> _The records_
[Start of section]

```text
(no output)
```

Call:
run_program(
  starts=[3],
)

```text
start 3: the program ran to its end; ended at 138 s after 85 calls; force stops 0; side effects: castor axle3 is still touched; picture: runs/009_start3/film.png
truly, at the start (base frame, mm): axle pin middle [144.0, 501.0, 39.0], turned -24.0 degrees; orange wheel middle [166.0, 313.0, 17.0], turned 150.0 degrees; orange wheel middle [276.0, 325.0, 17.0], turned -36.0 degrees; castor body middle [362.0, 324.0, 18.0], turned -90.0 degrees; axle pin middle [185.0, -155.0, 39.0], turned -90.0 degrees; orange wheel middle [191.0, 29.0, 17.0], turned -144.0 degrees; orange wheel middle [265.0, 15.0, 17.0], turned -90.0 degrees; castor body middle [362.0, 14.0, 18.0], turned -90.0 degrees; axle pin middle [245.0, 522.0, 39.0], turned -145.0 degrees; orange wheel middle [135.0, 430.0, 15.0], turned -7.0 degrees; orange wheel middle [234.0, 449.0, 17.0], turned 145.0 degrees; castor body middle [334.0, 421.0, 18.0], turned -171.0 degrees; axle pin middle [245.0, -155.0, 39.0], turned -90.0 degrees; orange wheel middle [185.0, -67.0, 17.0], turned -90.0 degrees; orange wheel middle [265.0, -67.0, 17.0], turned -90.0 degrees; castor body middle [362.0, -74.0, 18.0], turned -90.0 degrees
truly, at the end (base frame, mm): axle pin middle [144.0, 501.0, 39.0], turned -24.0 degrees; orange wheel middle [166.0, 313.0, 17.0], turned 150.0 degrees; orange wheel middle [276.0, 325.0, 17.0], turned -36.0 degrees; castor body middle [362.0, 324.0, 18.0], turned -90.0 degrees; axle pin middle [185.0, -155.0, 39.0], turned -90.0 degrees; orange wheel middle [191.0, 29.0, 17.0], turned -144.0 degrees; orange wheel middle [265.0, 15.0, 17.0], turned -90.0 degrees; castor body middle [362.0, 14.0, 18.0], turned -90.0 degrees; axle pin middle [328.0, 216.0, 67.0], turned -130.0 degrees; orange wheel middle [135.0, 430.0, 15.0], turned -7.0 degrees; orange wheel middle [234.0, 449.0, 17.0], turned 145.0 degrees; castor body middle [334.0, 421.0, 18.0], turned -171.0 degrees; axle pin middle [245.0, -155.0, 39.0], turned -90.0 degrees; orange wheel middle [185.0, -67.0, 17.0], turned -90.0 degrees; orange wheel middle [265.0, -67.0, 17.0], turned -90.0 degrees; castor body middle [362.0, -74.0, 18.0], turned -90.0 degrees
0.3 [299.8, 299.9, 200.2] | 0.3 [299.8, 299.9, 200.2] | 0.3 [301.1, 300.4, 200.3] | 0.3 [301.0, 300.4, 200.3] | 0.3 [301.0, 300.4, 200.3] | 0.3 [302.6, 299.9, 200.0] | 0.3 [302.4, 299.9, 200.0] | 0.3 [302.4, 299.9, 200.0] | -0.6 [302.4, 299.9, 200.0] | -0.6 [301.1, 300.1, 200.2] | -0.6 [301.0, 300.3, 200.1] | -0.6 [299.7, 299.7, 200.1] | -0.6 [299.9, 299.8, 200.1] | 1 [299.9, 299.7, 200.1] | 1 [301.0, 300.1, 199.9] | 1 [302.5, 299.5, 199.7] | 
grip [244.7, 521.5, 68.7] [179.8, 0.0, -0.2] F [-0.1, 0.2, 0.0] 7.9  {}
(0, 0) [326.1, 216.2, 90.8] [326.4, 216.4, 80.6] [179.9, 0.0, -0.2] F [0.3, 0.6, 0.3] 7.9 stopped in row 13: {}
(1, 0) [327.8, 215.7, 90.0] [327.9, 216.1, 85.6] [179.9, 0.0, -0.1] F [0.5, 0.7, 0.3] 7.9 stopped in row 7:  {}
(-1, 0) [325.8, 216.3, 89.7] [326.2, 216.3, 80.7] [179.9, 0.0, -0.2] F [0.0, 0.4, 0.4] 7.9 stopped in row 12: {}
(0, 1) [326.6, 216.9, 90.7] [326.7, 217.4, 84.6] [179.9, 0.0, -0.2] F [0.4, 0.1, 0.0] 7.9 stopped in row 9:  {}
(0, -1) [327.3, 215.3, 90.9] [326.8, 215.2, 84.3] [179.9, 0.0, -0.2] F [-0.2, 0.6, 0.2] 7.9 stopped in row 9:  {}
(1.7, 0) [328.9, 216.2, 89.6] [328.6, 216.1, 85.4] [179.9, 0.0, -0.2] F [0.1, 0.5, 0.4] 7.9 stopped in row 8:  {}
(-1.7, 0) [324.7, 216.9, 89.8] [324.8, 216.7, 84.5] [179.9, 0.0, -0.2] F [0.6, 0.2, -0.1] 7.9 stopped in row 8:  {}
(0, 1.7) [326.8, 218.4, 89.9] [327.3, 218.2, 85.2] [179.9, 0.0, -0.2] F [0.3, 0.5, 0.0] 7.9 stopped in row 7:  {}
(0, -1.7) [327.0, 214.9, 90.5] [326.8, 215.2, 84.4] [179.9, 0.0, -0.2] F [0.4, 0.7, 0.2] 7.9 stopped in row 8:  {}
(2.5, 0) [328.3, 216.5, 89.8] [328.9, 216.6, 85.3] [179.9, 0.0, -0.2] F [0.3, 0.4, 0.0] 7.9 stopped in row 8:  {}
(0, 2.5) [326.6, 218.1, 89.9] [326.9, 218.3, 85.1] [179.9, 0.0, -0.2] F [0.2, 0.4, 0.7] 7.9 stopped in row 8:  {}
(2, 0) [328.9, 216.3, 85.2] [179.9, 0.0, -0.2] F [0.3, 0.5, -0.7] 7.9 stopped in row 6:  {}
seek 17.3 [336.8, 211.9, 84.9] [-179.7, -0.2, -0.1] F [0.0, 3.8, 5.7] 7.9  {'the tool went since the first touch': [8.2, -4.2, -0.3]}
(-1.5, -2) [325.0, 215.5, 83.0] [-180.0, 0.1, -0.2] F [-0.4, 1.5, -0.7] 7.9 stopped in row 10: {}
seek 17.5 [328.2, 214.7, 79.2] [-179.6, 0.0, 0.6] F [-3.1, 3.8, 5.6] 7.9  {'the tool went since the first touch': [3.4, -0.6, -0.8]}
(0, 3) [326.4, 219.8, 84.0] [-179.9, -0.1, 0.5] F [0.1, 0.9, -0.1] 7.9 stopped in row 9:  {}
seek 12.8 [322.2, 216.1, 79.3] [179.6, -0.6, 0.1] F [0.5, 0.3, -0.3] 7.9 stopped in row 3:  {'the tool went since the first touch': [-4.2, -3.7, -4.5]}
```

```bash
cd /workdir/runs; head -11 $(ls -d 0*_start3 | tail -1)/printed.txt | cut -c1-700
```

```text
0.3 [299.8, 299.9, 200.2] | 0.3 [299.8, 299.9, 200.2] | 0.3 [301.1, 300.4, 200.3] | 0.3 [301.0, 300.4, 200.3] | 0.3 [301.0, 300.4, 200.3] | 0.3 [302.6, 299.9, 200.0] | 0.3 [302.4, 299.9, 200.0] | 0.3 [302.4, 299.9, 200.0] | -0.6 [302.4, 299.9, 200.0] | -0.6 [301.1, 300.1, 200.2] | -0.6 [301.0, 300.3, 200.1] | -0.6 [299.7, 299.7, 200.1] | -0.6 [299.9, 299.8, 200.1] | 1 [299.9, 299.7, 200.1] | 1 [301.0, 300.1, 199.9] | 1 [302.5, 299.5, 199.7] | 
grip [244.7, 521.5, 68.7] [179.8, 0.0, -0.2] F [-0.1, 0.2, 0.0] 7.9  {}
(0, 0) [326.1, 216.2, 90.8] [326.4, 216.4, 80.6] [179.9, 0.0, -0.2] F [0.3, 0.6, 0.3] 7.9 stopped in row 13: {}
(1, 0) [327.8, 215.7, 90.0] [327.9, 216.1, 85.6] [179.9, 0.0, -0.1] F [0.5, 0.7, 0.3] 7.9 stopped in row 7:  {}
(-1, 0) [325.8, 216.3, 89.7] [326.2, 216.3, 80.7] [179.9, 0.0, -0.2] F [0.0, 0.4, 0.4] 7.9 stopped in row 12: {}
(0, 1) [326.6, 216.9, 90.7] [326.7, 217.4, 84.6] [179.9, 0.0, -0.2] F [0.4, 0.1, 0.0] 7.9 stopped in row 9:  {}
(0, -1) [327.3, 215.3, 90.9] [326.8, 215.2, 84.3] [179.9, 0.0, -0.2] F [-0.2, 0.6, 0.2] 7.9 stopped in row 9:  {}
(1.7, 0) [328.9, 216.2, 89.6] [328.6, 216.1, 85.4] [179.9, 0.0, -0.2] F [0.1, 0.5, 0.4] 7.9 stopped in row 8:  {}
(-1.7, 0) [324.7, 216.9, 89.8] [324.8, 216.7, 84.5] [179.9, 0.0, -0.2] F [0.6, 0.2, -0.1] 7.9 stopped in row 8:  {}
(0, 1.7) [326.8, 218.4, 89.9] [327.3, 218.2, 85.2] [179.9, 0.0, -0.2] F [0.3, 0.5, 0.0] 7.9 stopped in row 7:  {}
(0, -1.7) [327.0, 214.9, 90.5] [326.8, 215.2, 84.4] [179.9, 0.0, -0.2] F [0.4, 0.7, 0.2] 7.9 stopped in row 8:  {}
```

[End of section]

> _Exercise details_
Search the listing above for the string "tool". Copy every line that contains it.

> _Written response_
seek 17.3 [336.8, 211.9, 84.9] [-179.7, -0.2, -0.1] F [0.0, 3.8, 5.7] 7.9  {'the tool went since the first touch': [8.2, -4.2, -0.3]}
seek 17.5 [328.2, 214.7, 79.2] [-179.6, 0.0, 0.6] F [-3.1, 3.8, 5.6] 7.9  {'the tool went since the first touch': [3.4, -0.6, -0.8]}
seek 12.8 [322.2, 216.1, 79.3] [179.6, -0.6, 0.1] F [0.5, 0.3, -0.3] 7.9 stopped in row 3:  {'the tool went since the first touch': [-4.2, -3.7, -4.5]}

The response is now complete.